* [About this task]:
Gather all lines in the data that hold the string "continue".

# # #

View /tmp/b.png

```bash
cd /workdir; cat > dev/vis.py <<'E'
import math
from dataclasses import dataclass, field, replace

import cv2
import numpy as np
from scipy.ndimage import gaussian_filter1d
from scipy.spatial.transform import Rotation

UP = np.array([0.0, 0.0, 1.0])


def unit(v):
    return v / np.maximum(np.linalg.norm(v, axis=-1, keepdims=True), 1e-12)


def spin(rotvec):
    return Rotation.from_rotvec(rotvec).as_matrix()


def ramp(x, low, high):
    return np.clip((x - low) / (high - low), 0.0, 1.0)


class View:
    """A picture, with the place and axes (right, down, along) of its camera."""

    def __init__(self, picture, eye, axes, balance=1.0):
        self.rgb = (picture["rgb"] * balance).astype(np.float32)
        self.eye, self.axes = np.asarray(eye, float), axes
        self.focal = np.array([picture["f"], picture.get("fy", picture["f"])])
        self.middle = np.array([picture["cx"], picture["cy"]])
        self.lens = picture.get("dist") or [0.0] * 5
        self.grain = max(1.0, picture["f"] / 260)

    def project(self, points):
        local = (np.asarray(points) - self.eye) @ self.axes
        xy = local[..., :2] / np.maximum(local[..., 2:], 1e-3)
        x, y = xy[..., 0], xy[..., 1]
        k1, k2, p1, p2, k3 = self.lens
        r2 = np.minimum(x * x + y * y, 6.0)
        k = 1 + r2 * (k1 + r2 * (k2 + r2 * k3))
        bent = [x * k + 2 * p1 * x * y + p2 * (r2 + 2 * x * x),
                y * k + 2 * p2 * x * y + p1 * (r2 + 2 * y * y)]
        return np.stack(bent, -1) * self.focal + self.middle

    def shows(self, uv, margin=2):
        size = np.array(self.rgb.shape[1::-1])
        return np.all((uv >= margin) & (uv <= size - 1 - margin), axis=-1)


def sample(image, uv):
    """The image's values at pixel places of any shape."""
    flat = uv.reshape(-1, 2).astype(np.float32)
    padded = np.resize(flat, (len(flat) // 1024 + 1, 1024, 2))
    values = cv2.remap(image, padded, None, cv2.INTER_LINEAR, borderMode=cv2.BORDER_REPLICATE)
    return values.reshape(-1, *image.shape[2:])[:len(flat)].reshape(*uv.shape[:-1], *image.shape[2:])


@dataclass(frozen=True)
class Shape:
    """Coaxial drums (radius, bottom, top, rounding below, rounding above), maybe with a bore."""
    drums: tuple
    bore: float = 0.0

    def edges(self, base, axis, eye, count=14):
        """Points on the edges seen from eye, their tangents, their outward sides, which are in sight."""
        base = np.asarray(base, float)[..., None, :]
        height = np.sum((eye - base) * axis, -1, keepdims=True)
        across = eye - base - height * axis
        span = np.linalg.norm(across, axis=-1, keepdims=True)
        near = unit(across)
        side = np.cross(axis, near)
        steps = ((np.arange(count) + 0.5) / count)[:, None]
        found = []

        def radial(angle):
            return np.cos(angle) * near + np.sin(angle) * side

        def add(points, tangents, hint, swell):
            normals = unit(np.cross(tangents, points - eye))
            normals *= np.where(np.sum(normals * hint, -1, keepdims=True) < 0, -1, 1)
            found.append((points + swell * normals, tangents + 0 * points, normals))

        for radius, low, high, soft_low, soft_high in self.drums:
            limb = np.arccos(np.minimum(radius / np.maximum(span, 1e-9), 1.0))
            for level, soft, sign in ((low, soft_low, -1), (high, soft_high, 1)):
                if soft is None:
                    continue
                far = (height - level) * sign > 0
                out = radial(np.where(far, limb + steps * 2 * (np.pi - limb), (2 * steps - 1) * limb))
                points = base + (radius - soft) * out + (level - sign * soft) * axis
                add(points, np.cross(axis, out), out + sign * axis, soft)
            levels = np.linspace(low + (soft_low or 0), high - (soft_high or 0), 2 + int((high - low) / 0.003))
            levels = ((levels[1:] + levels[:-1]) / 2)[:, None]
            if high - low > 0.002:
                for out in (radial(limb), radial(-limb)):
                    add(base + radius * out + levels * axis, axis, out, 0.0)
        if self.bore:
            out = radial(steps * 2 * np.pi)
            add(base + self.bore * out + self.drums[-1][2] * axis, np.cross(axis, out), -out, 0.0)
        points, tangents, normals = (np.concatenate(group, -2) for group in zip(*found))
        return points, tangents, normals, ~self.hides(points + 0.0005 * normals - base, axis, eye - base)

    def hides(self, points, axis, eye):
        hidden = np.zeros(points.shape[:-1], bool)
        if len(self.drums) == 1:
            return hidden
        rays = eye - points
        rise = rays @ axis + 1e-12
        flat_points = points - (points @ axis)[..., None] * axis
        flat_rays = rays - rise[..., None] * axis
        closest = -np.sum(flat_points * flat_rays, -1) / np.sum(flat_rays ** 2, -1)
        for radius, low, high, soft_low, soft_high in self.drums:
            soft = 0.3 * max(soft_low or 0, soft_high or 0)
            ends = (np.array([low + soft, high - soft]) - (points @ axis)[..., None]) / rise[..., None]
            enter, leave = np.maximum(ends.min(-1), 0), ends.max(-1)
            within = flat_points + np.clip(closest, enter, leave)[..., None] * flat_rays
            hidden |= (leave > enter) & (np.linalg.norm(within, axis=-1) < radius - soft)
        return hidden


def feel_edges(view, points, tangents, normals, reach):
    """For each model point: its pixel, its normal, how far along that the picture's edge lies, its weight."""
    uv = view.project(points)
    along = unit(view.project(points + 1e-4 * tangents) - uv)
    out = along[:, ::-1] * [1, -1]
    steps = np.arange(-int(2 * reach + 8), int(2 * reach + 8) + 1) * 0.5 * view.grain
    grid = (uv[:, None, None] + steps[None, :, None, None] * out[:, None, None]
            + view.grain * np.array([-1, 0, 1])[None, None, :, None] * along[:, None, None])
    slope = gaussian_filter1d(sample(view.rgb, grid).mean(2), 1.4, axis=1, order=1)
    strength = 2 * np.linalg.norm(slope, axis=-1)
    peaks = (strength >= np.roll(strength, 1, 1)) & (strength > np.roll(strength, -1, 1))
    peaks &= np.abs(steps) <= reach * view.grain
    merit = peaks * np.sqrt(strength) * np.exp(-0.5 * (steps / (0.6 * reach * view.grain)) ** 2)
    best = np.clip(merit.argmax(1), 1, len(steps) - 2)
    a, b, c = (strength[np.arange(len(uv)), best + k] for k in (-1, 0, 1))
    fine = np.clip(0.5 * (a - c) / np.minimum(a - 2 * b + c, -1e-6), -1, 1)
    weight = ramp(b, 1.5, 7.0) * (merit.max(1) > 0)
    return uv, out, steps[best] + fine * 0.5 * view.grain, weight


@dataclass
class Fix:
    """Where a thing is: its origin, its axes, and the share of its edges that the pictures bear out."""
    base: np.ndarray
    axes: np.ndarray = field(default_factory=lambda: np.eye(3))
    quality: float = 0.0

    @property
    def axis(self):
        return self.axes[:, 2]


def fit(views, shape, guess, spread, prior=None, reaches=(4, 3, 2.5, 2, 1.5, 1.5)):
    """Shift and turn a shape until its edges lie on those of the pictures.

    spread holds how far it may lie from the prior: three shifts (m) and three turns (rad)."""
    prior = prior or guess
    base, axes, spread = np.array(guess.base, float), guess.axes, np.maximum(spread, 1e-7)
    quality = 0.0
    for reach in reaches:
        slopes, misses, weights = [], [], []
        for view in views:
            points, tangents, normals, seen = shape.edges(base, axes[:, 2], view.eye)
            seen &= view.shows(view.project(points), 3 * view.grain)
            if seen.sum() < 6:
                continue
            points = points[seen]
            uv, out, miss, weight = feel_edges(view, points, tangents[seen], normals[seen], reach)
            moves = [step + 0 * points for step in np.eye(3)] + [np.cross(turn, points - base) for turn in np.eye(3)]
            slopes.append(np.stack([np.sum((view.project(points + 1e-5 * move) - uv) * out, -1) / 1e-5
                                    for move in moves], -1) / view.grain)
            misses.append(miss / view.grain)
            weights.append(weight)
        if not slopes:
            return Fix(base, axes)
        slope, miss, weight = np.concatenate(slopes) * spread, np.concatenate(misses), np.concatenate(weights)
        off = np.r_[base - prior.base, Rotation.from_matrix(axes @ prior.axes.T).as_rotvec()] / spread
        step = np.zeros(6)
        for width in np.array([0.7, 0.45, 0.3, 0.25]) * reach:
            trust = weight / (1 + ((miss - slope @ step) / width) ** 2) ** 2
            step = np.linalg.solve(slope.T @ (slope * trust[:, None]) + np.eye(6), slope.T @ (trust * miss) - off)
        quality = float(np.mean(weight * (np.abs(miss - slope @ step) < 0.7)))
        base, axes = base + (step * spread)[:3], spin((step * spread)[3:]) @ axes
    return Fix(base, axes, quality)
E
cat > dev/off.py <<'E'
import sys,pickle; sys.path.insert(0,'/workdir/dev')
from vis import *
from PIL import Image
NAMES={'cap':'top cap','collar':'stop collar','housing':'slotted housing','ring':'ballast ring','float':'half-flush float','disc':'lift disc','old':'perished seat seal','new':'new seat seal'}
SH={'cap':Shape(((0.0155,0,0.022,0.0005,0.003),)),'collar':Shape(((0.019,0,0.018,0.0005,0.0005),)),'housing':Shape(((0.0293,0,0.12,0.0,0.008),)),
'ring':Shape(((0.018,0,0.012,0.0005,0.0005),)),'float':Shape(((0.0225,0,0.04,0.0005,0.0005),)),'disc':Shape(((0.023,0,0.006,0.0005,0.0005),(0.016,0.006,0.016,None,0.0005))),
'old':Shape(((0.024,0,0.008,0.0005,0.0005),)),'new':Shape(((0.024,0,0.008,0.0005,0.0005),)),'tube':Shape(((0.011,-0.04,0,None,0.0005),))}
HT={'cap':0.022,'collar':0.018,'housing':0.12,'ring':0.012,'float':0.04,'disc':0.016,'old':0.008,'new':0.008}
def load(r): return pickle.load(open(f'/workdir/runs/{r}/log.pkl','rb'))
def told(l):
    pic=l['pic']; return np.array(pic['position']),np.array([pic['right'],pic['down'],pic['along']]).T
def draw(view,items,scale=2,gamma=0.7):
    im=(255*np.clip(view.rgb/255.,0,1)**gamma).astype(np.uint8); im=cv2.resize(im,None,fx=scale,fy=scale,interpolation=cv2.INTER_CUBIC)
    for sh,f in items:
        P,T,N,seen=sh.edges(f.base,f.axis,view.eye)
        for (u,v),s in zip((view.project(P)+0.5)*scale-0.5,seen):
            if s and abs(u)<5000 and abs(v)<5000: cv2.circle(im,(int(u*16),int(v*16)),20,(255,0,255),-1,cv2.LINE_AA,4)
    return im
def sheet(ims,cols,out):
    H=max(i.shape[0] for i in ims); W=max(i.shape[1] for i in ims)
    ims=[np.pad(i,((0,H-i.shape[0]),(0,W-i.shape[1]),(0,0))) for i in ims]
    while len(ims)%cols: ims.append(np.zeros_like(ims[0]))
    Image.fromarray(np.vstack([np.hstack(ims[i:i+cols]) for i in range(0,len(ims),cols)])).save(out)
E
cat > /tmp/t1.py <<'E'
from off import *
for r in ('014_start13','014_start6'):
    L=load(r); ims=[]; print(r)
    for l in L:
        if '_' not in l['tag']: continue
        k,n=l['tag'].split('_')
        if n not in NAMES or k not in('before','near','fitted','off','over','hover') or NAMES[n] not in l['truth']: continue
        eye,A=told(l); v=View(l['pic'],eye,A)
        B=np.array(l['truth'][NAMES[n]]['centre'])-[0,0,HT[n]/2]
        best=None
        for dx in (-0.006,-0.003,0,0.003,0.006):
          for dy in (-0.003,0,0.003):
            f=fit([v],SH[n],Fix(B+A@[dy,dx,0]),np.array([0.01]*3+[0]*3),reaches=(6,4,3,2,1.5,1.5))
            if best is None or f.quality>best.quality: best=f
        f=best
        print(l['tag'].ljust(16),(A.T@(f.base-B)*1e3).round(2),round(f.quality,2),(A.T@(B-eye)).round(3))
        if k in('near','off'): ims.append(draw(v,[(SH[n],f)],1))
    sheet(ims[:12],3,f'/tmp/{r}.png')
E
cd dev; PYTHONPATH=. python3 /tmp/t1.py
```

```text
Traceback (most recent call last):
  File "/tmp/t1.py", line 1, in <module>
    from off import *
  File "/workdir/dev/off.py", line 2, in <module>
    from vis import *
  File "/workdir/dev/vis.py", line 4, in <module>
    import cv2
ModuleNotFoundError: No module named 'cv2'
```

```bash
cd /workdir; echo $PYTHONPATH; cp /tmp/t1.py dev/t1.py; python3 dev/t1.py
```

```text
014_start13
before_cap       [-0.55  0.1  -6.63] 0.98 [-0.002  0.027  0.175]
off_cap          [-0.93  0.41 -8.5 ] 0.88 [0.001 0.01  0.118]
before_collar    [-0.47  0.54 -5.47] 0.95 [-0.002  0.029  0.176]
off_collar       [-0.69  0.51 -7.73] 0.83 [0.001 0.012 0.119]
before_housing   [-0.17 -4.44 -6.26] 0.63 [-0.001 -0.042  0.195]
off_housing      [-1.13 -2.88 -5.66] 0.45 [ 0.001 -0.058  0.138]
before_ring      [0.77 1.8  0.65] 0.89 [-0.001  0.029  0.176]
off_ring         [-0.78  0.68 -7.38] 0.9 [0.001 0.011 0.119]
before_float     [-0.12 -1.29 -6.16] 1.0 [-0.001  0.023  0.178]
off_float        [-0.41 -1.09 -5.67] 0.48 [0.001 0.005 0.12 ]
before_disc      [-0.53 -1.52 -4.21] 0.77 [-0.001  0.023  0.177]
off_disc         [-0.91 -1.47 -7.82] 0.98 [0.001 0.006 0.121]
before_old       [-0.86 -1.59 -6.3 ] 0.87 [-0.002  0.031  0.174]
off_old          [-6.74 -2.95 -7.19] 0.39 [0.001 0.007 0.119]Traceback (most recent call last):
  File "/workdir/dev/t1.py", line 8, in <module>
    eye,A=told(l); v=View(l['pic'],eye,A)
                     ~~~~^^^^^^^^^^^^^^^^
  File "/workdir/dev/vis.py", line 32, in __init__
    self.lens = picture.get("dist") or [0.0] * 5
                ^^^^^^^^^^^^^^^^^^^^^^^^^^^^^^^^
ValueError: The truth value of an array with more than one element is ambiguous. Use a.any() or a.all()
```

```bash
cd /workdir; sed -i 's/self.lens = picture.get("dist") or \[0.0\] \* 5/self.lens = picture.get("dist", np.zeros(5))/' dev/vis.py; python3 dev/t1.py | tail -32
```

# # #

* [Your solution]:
                    continue
                continue
        if '_' not in l['tag']: continue
        if n not in NAMES or k not in('before','near','fitted','off','over','hover') or NAMES[n] not in l['truth']: continue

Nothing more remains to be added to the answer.